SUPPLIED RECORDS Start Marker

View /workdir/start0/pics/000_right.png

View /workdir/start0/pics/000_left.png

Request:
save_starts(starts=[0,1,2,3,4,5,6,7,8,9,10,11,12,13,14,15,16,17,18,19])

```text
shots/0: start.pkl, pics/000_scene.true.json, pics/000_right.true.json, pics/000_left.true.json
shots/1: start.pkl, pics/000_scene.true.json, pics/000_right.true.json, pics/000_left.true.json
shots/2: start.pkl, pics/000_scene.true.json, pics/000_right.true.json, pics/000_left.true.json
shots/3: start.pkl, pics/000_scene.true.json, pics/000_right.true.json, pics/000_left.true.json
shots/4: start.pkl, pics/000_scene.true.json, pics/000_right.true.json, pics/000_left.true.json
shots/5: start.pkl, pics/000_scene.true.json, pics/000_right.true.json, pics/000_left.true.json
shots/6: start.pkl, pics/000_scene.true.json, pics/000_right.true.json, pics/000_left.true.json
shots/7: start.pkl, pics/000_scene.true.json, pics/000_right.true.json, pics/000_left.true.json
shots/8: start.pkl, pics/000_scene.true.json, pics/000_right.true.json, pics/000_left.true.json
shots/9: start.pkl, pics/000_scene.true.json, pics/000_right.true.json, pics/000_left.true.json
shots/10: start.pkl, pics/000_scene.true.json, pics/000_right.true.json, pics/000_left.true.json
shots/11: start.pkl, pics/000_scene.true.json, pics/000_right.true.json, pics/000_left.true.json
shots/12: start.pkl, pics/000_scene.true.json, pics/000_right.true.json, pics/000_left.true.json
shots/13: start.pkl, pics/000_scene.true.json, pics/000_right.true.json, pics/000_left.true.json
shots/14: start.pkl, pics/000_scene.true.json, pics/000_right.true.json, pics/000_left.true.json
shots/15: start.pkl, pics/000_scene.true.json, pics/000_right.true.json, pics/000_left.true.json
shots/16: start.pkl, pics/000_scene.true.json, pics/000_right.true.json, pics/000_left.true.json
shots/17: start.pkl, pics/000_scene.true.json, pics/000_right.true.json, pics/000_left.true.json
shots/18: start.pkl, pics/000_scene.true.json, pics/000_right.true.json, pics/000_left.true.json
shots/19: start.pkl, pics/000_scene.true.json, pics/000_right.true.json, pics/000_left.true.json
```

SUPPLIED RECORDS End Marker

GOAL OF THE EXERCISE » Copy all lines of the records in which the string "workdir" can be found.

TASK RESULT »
View /workdir/start0/pics/000_right.png
View /workdir/start0/pics/000_left.png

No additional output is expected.